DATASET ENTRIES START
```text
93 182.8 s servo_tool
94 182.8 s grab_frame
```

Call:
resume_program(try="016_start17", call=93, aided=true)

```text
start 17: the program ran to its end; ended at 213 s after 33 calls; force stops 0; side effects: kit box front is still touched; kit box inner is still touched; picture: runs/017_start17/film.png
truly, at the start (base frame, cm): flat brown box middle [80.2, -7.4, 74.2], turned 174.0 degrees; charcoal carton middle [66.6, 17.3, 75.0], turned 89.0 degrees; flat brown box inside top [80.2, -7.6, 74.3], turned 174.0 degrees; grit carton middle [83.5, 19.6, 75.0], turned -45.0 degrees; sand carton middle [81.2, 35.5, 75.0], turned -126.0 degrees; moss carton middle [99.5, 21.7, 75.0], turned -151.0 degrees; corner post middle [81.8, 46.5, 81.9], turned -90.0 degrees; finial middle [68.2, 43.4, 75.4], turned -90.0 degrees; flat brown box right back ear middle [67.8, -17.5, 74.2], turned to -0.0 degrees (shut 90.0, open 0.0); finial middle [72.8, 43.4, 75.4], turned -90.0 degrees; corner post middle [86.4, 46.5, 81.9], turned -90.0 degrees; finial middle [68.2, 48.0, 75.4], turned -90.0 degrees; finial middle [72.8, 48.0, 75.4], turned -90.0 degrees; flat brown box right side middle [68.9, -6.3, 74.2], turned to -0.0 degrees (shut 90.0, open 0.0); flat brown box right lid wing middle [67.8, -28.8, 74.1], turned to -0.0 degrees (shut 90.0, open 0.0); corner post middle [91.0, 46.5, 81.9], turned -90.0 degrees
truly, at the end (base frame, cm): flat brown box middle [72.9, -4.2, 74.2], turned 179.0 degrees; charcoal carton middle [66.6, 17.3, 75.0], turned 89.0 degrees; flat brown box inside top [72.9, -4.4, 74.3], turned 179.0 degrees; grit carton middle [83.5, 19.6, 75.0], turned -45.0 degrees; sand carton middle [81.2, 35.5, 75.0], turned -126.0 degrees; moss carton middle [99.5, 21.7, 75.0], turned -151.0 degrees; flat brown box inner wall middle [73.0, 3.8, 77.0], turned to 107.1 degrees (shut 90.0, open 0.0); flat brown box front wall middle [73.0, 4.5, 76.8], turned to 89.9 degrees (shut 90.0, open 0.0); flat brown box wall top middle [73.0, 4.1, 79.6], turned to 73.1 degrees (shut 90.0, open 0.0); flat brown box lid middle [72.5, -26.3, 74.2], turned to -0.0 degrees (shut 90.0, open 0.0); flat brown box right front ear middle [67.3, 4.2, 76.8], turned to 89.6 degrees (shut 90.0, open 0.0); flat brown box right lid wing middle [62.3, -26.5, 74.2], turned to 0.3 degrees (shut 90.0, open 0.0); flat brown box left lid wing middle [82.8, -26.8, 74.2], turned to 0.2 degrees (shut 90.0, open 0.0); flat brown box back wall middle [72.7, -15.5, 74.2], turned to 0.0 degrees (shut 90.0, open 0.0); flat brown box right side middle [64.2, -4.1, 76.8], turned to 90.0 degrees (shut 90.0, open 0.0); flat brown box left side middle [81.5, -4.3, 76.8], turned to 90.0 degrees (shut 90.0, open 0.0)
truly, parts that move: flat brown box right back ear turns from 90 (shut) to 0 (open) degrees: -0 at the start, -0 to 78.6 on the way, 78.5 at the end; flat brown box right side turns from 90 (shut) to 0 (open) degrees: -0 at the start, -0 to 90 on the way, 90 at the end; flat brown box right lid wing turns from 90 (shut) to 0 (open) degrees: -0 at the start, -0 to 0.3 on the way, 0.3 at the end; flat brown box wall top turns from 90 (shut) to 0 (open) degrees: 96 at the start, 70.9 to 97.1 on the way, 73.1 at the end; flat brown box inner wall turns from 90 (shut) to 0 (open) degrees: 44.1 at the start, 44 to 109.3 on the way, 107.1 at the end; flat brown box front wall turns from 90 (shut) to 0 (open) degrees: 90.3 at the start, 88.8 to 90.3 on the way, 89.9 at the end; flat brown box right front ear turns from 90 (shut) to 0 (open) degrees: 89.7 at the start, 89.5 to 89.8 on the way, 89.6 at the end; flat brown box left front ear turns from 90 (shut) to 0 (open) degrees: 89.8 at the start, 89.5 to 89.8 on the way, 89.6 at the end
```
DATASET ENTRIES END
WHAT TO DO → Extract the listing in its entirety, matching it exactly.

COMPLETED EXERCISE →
```text
93 182.8 s servo_tool
94 182.8 s grab_frame
```

Call:
resume_program(try="016_start17", call=93, aided=true)

```text
start 17: the program ran to its end; ended at 213 s after 33 calls; force stops 0; side effects: kit box front is still touched; kit box inner is still touched; picture: runs/017_start17/film.png
truly, at the start (base frame, cm): flat brown box middle [80.2, -7.4, 74.2], turned 174.0 degrees; charcoal carton middle [66.6, 17.3, 75.0], turned 89.0 degrees; flat brown box inside top [80.2, -7.6, 74.3], turned 174.0 degrees; grit carton middle [83.5, 19.6, 75.0], turned -45.0 degrees; sand carton middle [81.2, 35.5, 75.0], turned -126.0 degrees; moss carton middle [99.5, 21.7, 75.0], turned -151.0 degrees; corner post middle [81.8, 46.5, 81.9], turned -90.0 degrees; finial middle [68.2, 43.4, 75.4], turned -90.0 degrees; flat brown box right back ear middle [67.8, -17.5, 74.2], turned to -0.0 degrees (shut 90.0, open 0.0); finial middle [72.8, 43.4, 75.4], turned -90.0 degrees; corner post middle [86.4, 46.5, 81.9], turned -90.0 degrees; finial middle [68.2, 48.0, 75.4], turned -90.0 degrees; finial middle [72.8, 48.0, 75.4], turned -90.0 degrees; flat brown box right side middle [68.9, -6.3, 74.2], turned to -0.0 degrees (shut 90.0, open 0.0); flat brown box right lid wing middle [67.8, -28.8, 74.1], turned to -0.0 degrees (shut 90.0, open 0.0); corner post middle [91.0, 46.5, 81.9], turned -90.0 degrees
truly, at the end (base frame, cm): flat brown box middle [72.9, -4.2, 74.2], turned 179.0 degrees; charcoal carton middle [66.6, 17.3, 75.0], turned 89.0 degrees; flat brown box inside top [72.9, -4.4, 74.3], turned 179.0 degrees; grit carton middle [83.5, 19.6, 75.0], turned -45.0 degrees; sand carton middle [81.2, 35.5, 75.0], turned -126.0 degrees; moss carton middle [99.5, 21.7, 75.0], turned -151.0 degrees; flat brown box inner wall middle [73.0, 3.8, 77.0], turned to 107.1 degrees (shut 90.0, open 0.0); flat brown box front wall middle [73.0, 4.5, 76.8], turned to 89.9 degrees (shut 90.0, open 0.0); flat brown box wall top middle [73.0, 4.1, 79.6], turned to 73.1 degrees (shut 90.0, open 0.0); flat brown box lid middle [72.5, -26.3, 74.2], turned to -0.0 degrees (shut 90.0, open 0.0); flat brown box right front ear middle [67.3, 4.2, 76.8], turned to 89.6 degrees (shut 90.0, open 0.0); flat brown box right lid wing middle [62.3, -26.5, 74.2], turned to 0.3 degrees (shut 90.0, open 0.0); flat brown box left lid wing middle [82.8, -26.8, 74.2], turned to 0.2 degrees (shut 90.0, open 0.0); flat brown box back wall middle [72.7, -15.5, 74.2], turned to 0.0 degrees (shut 90.0, open 0.0); flat brown box right side middle [64.2, -4.1, 76.8], turned to 90.0 degrees (shut 90.0, open 0.0); flat brown box left side middle [81.5, -4.3, 76.8], turned to 90.0 degrees (shut 90.0, open 0.0)
truly, parts that move: flat brown box right back ear turns from 90 (shut) to 0 (open) degrees: -0 at the start, -0 to 78.6 on the way, 78.5 at the end; flat brown box right side turns from 90 (shut) to 0 (open) degrees: -0 at the start, -0 to 90 on the way, 90 at the end; flat brown box right lid wing turns from 90 (shut) to 0 (open) degrees: -0 at the start, -0 to 0.3 on the way, 0.3 at the end; flat brown box wall top turns from 90 (shut) to 0 (open) degrees: 96 at the start, 70.9 to 97.1 on the way, 73.1 at the end; flat brown box inner wall turns from 90 (shut) to 0 (open) degrees: 44.1 at the start, 44 to 109.3 on the way, 107.1 at the end; flat brown box front wall turns from 90 (shut) to 0 (open) degrees: 90.3 at the start, 88.8 to 90.3 on the way, 89.9 at the end; flat brown box right front ear turns from 90 (shut) to 0 (open) degrees: 89.7 at the start, 89.5 to 89.8 on the way, 89.6 at the end; flat brown box left front ear turns from 90 (shut) to 0 (open) degrees: 89.8 at the start, 89.5 to 89.8 on the way, 89.6 at the end
```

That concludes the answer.